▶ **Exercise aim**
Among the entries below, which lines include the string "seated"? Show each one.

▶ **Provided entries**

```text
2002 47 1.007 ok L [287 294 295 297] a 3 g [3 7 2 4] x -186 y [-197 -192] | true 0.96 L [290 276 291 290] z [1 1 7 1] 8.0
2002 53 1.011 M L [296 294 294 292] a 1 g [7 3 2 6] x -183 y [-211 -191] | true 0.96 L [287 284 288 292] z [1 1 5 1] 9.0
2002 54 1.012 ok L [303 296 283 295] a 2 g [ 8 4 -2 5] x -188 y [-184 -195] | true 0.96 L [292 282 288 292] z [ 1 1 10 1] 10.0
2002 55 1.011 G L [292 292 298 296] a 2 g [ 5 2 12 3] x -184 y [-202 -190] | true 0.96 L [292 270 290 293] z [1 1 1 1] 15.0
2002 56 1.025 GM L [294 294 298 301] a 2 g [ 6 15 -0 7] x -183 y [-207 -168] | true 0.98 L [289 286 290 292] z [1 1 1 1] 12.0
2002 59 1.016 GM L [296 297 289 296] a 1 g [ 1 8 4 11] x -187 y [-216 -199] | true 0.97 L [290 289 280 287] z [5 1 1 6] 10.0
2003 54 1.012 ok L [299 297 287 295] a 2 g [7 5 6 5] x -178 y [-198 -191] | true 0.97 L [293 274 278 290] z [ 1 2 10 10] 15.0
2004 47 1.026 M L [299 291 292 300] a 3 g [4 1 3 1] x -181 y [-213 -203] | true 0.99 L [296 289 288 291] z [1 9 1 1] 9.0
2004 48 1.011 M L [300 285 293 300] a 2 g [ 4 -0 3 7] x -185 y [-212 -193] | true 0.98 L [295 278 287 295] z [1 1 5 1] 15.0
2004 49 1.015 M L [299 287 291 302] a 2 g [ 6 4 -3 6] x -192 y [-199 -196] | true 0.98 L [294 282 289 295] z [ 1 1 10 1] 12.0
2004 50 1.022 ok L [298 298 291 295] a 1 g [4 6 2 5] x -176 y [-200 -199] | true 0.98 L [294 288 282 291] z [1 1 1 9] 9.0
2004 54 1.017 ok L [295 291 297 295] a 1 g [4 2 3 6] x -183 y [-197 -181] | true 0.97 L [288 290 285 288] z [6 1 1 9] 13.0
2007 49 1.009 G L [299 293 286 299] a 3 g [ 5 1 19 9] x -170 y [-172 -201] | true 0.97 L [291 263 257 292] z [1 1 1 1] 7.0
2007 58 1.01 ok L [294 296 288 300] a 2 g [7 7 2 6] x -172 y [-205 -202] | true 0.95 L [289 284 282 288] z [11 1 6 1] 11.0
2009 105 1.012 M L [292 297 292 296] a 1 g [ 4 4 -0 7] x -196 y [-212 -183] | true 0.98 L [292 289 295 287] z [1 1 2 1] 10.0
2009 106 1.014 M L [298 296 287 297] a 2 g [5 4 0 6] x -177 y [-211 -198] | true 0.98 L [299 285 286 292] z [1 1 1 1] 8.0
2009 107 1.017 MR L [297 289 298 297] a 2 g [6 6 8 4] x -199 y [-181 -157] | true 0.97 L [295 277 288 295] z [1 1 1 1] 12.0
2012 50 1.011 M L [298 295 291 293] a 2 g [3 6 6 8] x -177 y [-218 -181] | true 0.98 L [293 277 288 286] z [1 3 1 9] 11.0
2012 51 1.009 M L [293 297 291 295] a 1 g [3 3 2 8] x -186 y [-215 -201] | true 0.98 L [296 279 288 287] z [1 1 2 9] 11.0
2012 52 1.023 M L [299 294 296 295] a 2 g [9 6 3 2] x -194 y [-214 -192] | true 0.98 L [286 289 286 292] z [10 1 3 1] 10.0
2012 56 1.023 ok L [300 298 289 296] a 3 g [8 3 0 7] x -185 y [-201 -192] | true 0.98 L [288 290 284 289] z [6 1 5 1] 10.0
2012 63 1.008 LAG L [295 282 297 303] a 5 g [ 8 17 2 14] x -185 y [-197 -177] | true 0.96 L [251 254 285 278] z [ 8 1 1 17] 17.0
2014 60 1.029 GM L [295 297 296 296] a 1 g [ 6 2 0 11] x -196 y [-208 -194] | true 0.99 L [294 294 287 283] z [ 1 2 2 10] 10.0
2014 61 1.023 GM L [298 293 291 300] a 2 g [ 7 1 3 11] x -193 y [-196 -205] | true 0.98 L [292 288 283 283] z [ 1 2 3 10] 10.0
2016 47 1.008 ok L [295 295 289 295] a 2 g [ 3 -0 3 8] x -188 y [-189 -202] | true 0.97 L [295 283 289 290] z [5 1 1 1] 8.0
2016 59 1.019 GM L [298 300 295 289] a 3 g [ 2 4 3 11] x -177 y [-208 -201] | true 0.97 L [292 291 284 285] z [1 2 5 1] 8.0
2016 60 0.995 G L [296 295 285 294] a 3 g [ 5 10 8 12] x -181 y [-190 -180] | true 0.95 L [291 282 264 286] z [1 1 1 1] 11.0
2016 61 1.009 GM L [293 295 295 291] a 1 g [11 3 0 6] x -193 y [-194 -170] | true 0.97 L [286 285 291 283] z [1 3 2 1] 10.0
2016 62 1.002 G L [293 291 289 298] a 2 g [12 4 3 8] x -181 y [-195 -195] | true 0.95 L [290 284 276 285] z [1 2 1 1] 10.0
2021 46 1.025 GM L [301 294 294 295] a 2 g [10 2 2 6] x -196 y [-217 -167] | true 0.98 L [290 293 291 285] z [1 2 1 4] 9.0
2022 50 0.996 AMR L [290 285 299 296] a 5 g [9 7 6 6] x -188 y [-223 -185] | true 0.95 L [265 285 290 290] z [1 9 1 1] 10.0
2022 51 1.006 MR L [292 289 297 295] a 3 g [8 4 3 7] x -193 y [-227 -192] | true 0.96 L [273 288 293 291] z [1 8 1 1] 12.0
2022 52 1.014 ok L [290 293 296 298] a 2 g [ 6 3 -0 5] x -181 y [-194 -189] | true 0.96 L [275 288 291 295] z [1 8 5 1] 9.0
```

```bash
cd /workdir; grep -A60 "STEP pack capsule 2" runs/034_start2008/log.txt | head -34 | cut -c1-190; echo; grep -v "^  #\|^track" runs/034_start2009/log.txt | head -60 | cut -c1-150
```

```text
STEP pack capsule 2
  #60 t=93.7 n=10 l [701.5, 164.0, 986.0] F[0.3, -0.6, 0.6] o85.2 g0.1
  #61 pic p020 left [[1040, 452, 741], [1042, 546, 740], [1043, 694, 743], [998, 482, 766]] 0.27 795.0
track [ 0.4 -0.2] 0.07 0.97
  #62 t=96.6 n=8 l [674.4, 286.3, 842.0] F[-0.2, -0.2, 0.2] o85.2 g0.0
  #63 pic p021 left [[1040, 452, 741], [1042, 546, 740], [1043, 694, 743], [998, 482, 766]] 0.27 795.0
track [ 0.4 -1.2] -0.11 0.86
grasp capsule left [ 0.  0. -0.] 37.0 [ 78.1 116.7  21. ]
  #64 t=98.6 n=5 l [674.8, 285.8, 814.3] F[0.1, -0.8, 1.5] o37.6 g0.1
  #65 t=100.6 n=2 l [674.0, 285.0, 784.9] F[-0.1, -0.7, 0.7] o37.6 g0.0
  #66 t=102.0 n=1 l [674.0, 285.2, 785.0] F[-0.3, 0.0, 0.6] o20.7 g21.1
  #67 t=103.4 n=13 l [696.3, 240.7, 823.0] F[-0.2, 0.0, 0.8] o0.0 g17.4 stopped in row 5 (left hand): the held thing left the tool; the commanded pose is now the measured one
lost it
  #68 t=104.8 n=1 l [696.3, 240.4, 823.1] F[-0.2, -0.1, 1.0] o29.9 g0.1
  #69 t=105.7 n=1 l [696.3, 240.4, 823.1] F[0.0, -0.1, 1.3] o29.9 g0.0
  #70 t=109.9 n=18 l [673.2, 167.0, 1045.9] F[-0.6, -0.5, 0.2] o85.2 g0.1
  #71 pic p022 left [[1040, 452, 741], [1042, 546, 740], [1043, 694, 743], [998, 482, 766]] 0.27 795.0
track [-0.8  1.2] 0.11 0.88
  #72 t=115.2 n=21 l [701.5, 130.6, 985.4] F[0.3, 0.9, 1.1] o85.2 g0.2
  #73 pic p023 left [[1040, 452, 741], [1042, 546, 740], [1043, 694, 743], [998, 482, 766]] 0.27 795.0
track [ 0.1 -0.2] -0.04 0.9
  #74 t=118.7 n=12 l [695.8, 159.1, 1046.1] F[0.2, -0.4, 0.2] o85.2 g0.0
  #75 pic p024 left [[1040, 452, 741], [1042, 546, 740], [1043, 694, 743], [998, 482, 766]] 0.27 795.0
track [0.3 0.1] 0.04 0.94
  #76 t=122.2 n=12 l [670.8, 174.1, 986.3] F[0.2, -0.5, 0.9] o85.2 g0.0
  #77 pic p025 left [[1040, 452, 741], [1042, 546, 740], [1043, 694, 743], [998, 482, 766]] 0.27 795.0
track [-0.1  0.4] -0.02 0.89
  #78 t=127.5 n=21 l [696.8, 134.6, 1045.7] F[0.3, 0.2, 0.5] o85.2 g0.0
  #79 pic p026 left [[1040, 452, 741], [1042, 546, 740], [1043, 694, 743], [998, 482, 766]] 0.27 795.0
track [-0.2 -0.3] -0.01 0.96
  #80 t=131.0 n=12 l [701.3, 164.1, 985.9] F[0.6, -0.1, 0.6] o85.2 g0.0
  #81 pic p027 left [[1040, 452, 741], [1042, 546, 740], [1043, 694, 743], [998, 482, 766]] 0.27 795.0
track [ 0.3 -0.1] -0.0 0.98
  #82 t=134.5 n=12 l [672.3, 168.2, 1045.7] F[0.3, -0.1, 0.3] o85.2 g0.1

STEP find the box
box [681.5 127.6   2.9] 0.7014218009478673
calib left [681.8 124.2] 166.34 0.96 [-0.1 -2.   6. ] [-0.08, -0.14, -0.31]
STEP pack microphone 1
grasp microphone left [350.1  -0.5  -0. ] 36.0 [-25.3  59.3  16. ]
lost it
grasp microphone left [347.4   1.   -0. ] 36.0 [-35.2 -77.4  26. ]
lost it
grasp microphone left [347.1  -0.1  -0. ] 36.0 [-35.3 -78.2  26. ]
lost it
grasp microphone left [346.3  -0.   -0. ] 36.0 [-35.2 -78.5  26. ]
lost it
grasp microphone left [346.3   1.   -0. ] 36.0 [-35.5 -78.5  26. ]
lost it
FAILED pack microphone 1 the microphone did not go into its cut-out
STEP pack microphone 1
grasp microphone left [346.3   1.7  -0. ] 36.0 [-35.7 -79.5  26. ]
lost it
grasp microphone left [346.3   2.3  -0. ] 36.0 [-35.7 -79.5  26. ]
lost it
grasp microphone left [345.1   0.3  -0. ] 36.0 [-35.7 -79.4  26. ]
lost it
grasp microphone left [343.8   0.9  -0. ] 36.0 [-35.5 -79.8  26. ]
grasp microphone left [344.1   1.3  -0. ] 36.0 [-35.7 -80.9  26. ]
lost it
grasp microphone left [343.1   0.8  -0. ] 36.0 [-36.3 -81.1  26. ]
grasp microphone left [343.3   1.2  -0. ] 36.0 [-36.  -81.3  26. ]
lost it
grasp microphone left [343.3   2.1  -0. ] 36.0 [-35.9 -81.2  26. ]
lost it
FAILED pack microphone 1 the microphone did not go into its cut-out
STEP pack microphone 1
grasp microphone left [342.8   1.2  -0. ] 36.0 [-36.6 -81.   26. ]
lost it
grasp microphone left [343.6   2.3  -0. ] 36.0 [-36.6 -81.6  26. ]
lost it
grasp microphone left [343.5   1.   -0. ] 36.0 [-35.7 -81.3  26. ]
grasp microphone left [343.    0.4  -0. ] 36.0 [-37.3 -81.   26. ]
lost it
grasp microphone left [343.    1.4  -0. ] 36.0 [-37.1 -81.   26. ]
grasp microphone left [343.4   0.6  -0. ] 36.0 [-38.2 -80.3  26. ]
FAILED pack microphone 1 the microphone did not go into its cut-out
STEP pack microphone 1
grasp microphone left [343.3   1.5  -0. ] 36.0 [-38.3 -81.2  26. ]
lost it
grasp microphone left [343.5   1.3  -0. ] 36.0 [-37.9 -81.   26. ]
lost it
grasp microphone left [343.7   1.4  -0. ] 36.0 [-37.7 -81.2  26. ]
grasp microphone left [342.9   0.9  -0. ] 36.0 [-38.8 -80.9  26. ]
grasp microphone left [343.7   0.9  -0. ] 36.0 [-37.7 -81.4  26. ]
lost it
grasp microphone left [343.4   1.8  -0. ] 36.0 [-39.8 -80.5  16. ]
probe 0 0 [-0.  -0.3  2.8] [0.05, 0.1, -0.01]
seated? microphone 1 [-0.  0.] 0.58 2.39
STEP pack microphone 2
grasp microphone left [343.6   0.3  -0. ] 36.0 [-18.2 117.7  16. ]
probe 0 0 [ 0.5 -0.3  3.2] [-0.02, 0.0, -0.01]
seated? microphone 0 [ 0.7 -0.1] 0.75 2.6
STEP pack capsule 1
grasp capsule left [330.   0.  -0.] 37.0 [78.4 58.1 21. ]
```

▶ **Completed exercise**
seated? microphone 1 [-0.  0.] 0.58 2.39
seated? microphone 0 [ 0.7 -0.1] 0.75 2.6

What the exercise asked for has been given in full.